Non c’e strategia più efficace per mandare a puttane una azienda di quella di mettere l’impegno per essere il numero uno quando sei lontano di quello. Anzi, c’e n’e ancora una di più pericolosa, esserlo nel tempo più breve possibile: l’anno prossimo. Anzi, c’e ancora quella di voler esserlo in tutto: vendite, qualità, impegno, soddisfazione, immagine...
Questa falazia e molto estesa nei CEO, come sanno che la possibilità di successo in carica durante un periodo di tempo più o meno lungo va a diminuire come si constata nelle grandi multinazionali europee ed americane a quel punto ci sono due strategie a seconda la situazione dell’azienda:
1.- nel caso l’azienda sia in una situazione confortevole interna a livello di risultati ed esterna in una posizione di primo livello, il CEO tenderà a conservare il posto applicando una strategia accomodatrice, cio e rischio 0.

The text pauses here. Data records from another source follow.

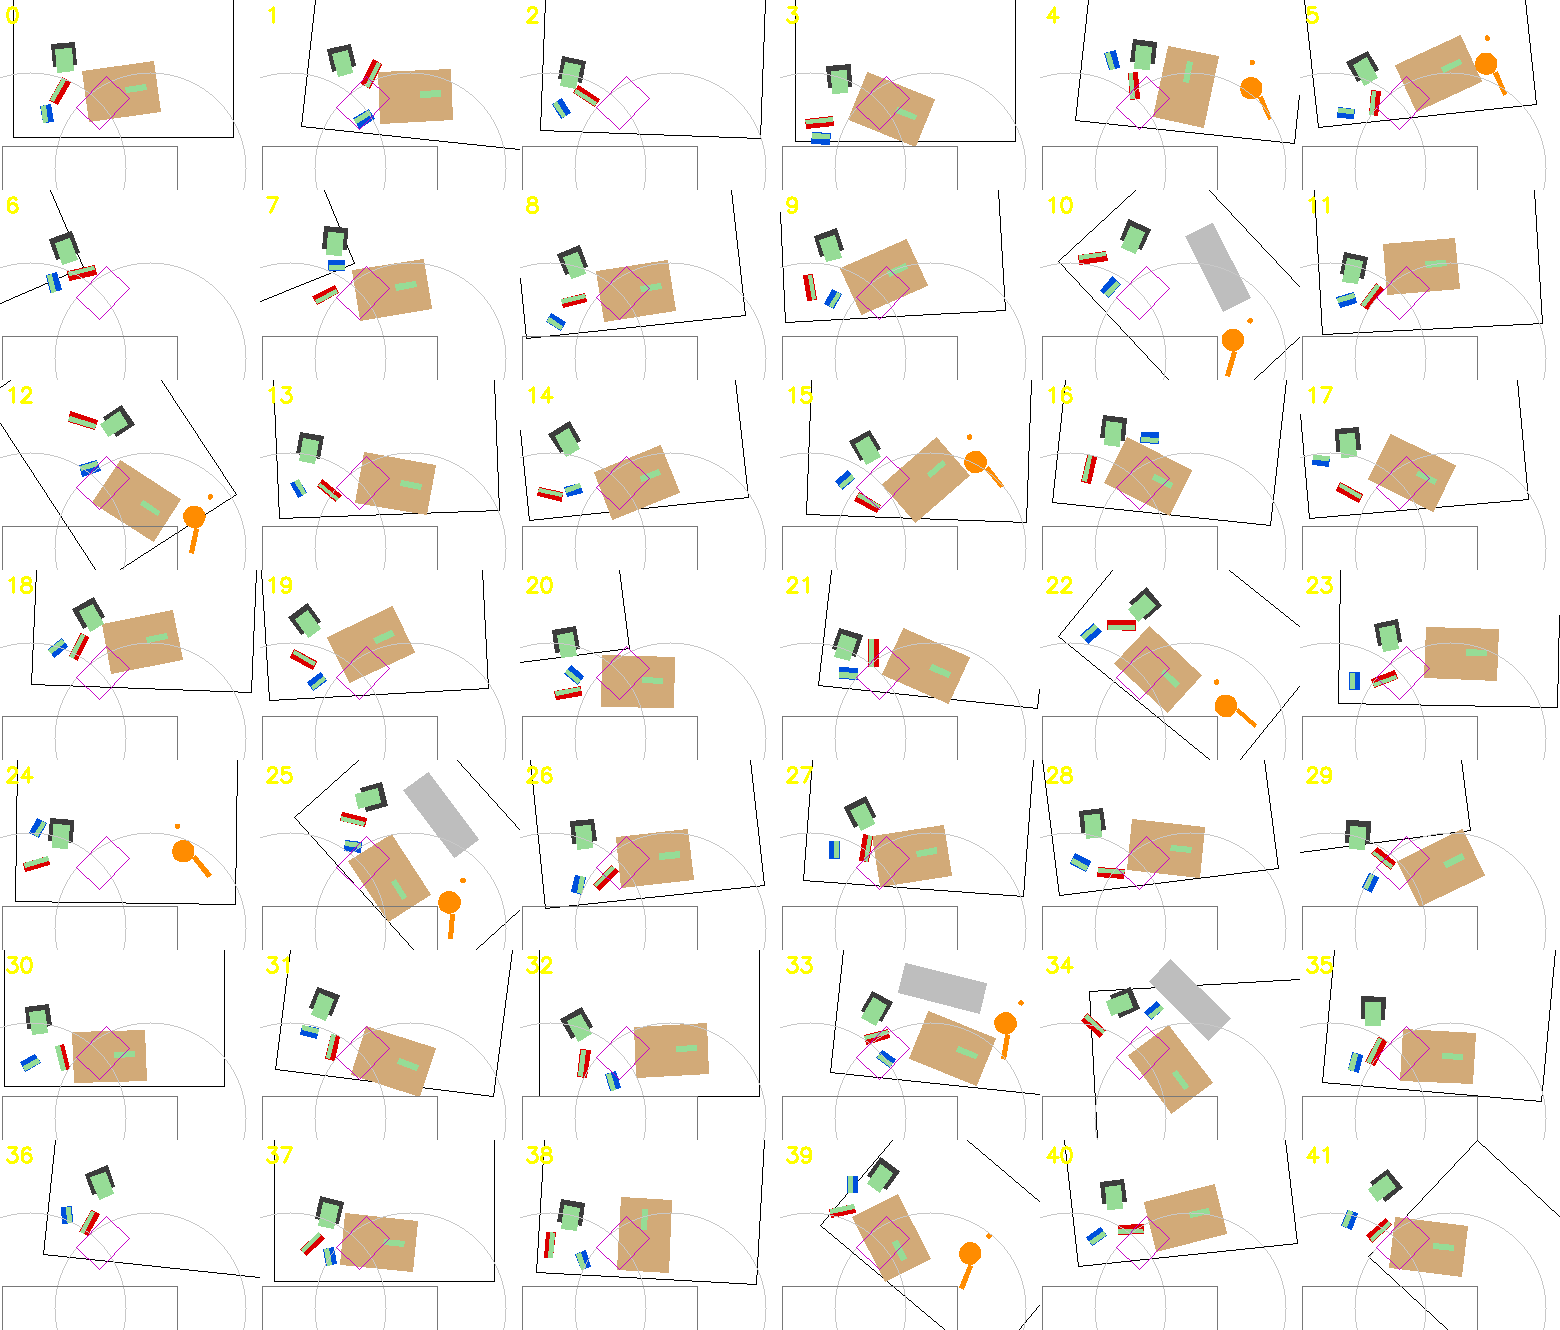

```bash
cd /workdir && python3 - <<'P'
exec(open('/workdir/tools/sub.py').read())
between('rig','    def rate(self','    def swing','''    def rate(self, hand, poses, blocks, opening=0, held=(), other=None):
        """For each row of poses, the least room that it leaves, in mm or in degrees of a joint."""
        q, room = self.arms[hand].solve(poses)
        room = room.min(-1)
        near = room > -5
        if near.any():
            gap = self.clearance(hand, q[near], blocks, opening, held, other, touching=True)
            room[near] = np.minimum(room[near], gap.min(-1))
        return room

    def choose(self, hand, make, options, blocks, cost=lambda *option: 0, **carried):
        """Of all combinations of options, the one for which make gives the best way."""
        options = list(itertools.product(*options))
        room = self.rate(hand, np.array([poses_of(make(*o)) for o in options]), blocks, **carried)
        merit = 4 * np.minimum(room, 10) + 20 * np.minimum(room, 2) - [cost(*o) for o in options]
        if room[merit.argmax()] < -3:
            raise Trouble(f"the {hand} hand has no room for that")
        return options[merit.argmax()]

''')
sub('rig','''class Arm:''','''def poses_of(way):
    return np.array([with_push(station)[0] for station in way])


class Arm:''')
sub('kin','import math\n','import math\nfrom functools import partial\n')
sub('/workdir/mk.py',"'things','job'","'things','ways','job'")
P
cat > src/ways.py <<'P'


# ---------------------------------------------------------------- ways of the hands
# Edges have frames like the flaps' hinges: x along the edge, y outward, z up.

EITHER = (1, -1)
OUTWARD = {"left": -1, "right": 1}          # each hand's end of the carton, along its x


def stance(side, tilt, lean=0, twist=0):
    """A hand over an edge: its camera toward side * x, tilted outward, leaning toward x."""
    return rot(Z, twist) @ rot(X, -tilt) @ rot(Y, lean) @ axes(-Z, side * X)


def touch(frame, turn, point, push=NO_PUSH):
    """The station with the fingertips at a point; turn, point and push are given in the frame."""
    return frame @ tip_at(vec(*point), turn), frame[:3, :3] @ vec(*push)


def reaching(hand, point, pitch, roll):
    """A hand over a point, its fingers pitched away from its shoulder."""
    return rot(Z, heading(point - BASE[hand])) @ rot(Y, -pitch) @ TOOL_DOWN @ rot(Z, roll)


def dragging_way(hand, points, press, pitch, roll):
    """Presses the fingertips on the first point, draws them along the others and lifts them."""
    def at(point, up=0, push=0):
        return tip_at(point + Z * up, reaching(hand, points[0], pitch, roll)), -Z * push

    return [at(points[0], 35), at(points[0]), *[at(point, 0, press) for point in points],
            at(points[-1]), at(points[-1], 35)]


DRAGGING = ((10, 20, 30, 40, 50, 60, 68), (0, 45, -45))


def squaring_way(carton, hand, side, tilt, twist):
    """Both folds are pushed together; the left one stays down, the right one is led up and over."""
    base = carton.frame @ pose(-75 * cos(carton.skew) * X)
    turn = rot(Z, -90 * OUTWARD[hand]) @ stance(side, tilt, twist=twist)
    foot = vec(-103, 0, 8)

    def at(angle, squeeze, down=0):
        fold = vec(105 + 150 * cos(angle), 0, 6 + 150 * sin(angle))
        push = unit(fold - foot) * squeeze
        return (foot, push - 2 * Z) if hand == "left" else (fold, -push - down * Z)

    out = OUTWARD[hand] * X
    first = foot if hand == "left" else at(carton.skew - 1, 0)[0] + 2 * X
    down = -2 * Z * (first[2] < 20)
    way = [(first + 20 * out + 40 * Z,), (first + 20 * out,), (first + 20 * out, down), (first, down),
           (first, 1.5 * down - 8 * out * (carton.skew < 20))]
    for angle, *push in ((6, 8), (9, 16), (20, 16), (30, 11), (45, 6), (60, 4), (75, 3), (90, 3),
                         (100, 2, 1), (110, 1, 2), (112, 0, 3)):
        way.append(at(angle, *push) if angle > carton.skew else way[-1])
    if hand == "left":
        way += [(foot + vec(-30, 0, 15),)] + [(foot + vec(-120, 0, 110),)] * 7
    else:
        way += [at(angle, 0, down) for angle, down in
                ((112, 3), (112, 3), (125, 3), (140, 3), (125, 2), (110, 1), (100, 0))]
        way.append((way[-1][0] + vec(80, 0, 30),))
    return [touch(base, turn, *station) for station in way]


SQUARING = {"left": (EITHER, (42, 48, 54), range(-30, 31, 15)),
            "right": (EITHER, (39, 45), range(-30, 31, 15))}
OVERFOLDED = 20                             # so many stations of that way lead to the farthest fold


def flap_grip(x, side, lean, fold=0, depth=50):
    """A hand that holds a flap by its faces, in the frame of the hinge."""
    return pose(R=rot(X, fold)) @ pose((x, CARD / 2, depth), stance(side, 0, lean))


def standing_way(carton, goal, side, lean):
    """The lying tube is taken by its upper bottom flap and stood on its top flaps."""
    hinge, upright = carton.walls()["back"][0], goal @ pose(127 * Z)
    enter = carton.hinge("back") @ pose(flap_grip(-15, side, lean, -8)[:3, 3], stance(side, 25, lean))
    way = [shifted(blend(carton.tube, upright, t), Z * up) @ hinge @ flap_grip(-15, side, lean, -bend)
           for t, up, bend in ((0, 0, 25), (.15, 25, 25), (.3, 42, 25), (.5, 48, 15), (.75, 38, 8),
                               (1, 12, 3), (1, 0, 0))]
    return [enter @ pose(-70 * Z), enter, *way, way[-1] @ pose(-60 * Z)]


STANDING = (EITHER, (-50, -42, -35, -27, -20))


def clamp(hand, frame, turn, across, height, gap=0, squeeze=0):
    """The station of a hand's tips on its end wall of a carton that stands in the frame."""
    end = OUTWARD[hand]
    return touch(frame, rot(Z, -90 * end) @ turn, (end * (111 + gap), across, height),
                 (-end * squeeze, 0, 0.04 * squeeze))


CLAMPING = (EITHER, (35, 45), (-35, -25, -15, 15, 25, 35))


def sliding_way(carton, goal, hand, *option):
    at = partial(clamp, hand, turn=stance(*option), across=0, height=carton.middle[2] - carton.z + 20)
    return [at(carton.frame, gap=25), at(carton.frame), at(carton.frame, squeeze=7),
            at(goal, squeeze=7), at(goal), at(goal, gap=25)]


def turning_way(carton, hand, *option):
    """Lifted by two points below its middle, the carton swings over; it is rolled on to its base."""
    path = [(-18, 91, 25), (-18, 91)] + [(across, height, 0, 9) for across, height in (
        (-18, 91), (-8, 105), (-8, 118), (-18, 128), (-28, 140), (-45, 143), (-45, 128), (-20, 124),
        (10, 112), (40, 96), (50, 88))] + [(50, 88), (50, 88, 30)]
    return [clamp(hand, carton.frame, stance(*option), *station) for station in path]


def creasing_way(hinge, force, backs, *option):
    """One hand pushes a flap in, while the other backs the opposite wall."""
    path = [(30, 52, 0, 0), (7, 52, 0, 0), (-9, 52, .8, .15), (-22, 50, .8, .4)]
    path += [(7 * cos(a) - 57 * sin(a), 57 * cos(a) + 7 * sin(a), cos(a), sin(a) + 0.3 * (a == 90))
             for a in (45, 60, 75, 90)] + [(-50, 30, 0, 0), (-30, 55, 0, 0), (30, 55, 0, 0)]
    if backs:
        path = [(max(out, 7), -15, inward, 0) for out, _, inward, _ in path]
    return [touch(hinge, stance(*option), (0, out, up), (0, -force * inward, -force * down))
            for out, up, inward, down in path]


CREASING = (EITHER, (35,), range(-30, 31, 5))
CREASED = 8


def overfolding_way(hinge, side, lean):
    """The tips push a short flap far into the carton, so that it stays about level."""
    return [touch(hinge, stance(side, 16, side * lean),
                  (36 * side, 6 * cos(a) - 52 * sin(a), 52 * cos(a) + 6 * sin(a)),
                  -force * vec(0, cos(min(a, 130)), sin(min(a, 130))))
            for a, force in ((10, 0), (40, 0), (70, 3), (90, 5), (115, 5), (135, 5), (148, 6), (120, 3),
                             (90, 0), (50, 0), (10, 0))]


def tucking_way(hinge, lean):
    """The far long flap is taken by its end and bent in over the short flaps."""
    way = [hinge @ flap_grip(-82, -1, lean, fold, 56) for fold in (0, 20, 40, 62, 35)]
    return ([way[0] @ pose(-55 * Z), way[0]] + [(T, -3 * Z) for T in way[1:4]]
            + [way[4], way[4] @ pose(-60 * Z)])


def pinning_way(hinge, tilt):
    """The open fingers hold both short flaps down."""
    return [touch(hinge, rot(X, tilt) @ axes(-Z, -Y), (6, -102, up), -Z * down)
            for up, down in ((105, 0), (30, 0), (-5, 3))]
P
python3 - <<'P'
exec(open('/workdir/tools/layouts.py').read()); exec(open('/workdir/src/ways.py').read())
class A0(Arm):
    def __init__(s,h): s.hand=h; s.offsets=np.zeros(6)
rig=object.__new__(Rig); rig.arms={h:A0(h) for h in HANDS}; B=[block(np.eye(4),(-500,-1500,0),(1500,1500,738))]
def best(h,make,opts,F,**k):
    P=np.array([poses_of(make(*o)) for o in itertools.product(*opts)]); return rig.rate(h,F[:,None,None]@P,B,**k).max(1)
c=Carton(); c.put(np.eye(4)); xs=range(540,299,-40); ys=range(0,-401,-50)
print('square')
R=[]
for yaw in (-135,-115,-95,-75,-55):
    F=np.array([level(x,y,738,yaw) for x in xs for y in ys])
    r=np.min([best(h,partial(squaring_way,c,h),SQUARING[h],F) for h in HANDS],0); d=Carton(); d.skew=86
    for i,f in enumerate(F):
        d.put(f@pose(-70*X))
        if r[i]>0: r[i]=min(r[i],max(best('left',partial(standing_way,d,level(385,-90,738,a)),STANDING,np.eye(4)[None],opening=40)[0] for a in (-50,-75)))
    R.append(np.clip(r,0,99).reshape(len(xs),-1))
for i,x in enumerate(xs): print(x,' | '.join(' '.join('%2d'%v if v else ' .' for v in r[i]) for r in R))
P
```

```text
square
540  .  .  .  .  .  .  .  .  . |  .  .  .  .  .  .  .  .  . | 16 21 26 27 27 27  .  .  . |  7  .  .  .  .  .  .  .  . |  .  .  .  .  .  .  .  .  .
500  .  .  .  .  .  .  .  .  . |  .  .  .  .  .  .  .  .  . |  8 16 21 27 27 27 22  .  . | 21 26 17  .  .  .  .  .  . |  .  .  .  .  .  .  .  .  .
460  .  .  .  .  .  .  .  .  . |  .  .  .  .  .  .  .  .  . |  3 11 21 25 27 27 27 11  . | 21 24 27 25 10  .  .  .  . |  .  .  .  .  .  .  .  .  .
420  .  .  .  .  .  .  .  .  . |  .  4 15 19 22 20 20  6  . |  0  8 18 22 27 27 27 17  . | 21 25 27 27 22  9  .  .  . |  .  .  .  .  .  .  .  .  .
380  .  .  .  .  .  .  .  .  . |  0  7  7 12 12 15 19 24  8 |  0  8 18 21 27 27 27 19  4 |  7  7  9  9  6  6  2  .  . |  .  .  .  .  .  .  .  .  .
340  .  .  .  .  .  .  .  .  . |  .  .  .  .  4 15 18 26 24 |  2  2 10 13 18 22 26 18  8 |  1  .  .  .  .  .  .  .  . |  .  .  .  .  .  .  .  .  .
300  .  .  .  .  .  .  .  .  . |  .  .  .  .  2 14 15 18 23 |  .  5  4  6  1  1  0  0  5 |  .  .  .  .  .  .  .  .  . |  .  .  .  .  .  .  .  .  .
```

2.- nel caso l’azienda stia perdendo quote, perdendo risultato e la sua posizione non sia di primo livello, il CEO tenderà ad applicare la politica del tutto o niente, quella del salvatore della patria.
Lasciatemi anticipare, che entrambe politiche sono nefaste, la prima perché non coglie i vantaggi che possa offrire il Mercato o la propria azienda e per tanto a lungo termine tenderà a perdere posizioni, e la seconda chiaramente perché non ci sono casi di aziende che in un periodo di uno a tre anni siano passati dalle tenebre ad essere number one. Ci vuole un po’ di più.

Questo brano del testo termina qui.